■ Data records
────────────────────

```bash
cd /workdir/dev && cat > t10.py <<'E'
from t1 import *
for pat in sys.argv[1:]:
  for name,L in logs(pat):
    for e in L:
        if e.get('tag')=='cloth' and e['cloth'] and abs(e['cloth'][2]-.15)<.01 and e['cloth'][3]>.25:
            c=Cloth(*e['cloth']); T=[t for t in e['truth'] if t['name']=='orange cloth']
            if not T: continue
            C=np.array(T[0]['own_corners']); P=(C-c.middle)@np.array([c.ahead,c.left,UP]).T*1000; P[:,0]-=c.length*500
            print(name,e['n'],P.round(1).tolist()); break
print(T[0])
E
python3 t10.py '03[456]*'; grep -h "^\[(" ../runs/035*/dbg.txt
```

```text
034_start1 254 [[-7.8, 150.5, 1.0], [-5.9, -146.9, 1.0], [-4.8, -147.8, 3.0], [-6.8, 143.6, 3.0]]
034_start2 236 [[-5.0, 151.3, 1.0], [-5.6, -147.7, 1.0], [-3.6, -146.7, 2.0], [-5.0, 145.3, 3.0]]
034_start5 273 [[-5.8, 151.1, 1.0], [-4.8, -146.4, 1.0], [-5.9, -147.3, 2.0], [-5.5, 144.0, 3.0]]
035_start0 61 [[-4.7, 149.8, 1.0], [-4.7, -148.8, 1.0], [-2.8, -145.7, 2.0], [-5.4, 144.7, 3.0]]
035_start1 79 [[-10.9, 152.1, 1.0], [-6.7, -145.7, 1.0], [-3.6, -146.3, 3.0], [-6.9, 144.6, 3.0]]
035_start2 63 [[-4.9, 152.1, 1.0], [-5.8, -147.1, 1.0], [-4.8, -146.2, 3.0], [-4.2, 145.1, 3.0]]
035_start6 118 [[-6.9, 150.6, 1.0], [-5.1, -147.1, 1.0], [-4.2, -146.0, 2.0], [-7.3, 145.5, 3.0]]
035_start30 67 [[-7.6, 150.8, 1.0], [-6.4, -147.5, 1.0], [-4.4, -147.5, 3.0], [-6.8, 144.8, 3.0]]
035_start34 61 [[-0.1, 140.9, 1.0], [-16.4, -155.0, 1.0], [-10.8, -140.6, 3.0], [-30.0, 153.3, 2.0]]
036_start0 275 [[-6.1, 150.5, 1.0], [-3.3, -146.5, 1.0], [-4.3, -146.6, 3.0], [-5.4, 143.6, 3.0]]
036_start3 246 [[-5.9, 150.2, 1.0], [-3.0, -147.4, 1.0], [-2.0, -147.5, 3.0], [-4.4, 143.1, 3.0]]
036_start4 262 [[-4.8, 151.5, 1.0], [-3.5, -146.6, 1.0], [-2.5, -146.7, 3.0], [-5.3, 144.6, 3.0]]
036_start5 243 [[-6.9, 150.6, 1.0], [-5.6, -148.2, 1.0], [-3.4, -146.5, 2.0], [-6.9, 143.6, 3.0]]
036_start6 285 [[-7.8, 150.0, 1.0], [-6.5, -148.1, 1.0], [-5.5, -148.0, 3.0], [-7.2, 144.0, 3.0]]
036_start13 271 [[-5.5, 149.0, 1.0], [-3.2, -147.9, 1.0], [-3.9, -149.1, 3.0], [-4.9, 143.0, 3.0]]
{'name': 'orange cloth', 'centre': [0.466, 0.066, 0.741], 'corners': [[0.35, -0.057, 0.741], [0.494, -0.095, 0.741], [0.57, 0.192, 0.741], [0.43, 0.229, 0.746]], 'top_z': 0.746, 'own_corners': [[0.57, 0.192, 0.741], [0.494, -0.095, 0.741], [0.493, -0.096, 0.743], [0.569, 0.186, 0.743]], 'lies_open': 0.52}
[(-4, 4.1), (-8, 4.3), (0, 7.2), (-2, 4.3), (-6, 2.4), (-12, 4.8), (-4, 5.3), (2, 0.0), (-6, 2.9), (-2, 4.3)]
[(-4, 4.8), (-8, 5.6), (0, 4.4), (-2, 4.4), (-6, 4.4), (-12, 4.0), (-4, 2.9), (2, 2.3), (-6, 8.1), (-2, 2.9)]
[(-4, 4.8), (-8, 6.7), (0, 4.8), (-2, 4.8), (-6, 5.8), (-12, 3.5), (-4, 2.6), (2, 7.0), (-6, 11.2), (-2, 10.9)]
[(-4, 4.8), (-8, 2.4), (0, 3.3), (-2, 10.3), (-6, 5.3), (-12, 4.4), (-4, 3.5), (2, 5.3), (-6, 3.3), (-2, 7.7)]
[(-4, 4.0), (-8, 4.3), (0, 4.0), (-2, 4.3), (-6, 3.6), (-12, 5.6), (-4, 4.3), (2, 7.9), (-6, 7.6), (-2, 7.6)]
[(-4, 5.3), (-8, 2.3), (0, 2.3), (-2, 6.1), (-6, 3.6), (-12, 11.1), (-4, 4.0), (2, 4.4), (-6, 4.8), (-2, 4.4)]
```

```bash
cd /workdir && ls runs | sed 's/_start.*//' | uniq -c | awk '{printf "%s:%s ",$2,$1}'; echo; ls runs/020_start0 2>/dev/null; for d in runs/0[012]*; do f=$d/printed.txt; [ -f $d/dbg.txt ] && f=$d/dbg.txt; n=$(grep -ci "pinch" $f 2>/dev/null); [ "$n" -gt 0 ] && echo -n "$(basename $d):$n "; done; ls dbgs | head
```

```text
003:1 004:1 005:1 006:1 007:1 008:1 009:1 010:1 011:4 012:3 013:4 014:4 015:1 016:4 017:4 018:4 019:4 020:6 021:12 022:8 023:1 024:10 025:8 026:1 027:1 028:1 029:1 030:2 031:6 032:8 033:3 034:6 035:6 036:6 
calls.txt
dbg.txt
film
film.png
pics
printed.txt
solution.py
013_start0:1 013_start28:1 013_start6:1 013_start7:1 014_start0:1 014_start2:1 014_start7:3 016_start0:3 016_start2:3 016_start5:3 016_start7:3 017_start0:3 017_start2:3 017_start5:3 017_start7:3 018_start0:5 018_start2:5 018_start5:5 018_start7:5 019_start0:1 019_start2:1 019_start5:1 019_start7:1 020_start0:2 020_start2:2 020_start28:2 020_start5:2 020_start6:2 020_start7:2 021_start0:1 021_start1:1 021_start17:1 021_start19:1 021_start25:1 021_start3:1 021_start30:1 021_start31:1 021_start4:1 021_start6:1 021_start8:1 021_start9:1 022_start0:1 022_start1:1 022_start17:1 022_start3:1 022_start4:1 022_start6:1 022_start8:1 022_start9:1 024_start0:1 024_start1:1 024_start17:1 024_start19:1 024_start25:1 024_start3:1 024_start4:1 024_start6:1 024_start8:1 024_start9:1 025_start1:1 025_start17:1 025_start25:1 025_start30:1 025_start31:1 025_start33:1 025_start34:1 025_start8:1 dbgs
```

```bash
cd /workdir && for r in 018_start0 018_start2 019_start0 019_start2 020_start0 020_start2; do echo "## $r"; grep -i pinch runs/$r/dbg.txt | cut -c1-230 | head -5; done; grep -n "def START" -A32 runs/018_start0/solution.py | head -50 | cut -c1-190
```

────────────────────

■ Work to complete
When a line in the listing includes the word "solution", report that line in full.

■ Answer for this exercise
solution.py
cd /workdir && for r in 018_start0 018_start2 019_start0 019_start2 020_start0 020_start2; do echo "## $r"; grep -i pinch runs/$r/dbg.txt | cut -c1-230 | head -5; done; grep -n "def START" -A32 runs/018_start0/solution.py | head -50 | cut -c1-190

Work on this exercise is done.